National Integration – The Indian Perspective

Integration is ‘unification into a whole of all the diverse elements in a community’. National integration thus implies unification of the diverse populace of the country.

India is a secular country of rich cultural heritage with diverse races, religions, languages, castes, customs and traditions. Despite this diversity, India has always had a basic unity and distinctive identity. A major challenge was faced soon after independence viz. to bring together several princely states (over 500) under the Indian Union. This stupendous task was achieved and will be remembered as the first step towards national integration.

One sprint of unity got India it’s freedom from British rule. This unity found its manifestation during Chinese aggression (1962) and Pakistani attacks (1965 and 1971). It is strange, but true, that India displays its mettle in crisis when its destiny is threatened, but exhibits conflicting attitudes otherwise. We, as a country, are still learning that only when there is peace, unity and harmony amongst the people, can India achieve continuous growth, peoples welfare and develop into a great nation. National integrity, forever, is vital for its security and prosperity. The current trend of fissiparous, disruptive and disintegrating tendencies such as communalism, terrorism, casteism, regionalism and linguism must end.

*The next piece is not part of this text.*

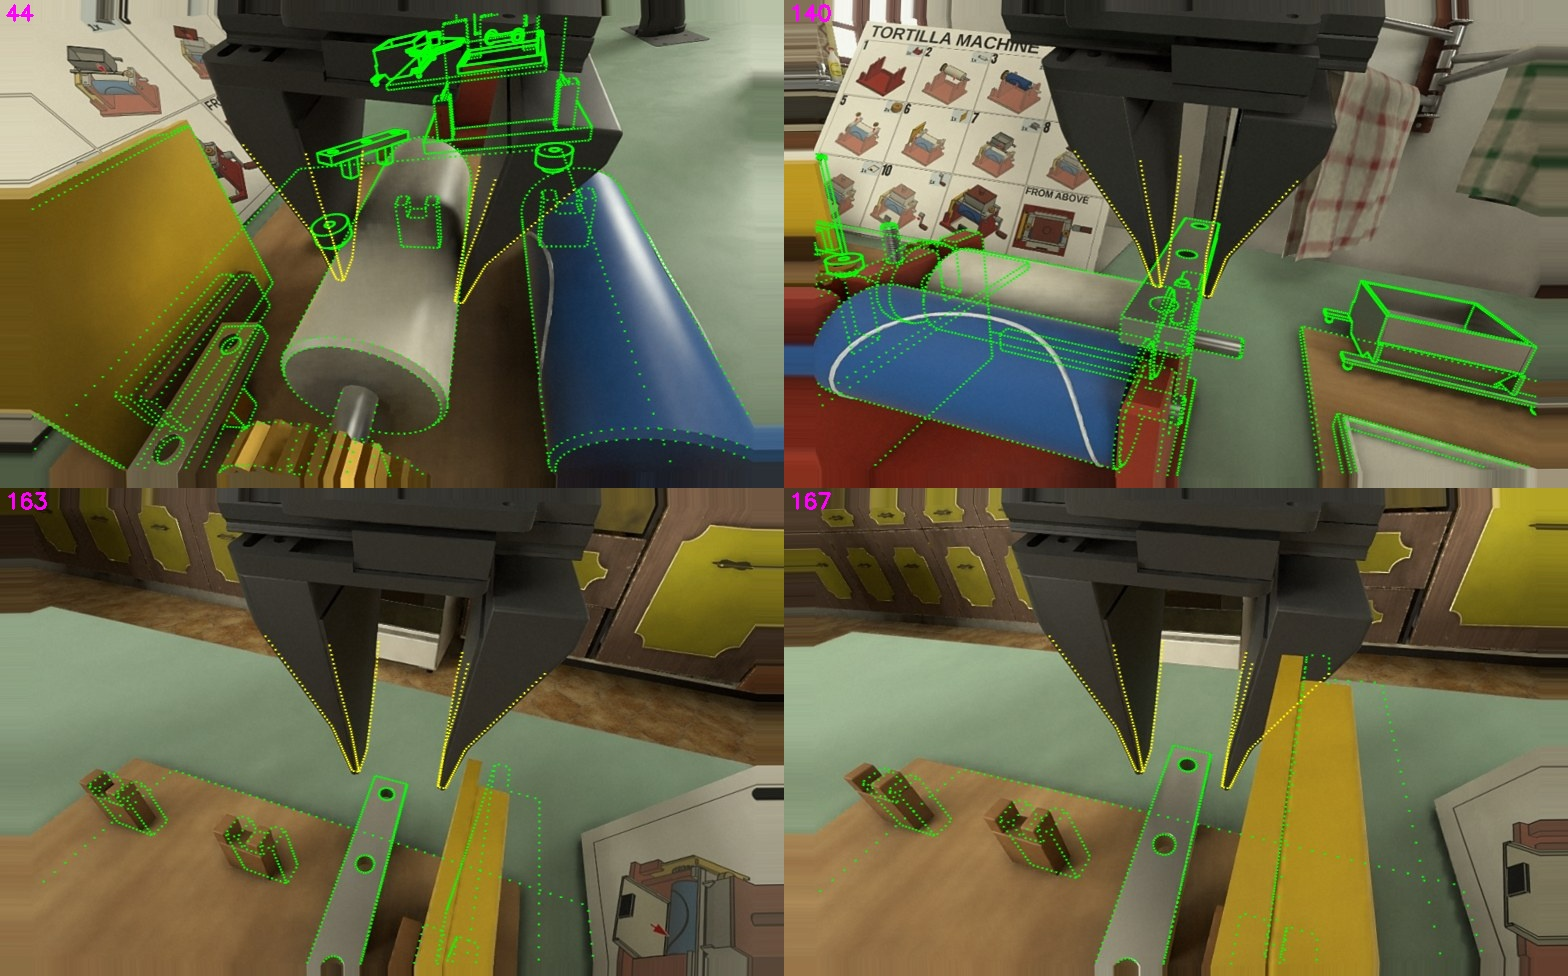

National integration remains a crucial issue in India notwithstanding the fact that India can boast of a civilization which is 5000 years old. True, some the divisive factors may be inherent in the history, geography and culture of India, but there have been forces which accentuate these factors. Religious fundamentalism is one such force and linguistic diversities constitute   another. There are people who hold and exclusive view of religion which drives them into sectarian frenzy that does not admit any tolerance of other faiths.

Despite a shared culture of so many years, linguistic chauvinism has often generated tensions and conflicts among different communities threatening the fabric of national unity. Linguistic regionalism reached a crisis stage with Telangana movement (1953), and so the states were reorganized (1956) along linguistic lines. With it came the expression of local culture instead of a national one, and proliferation of pan-Indian opposition parties. The recent anti-North Indian outburst in Mumbai and some other parts of Maharashtra by a local political party is an exhibition of linguistic regionalism only. The age-old caste system and discrimination based on caste and creed has significantly contributed to weaken the bond of unity in the society.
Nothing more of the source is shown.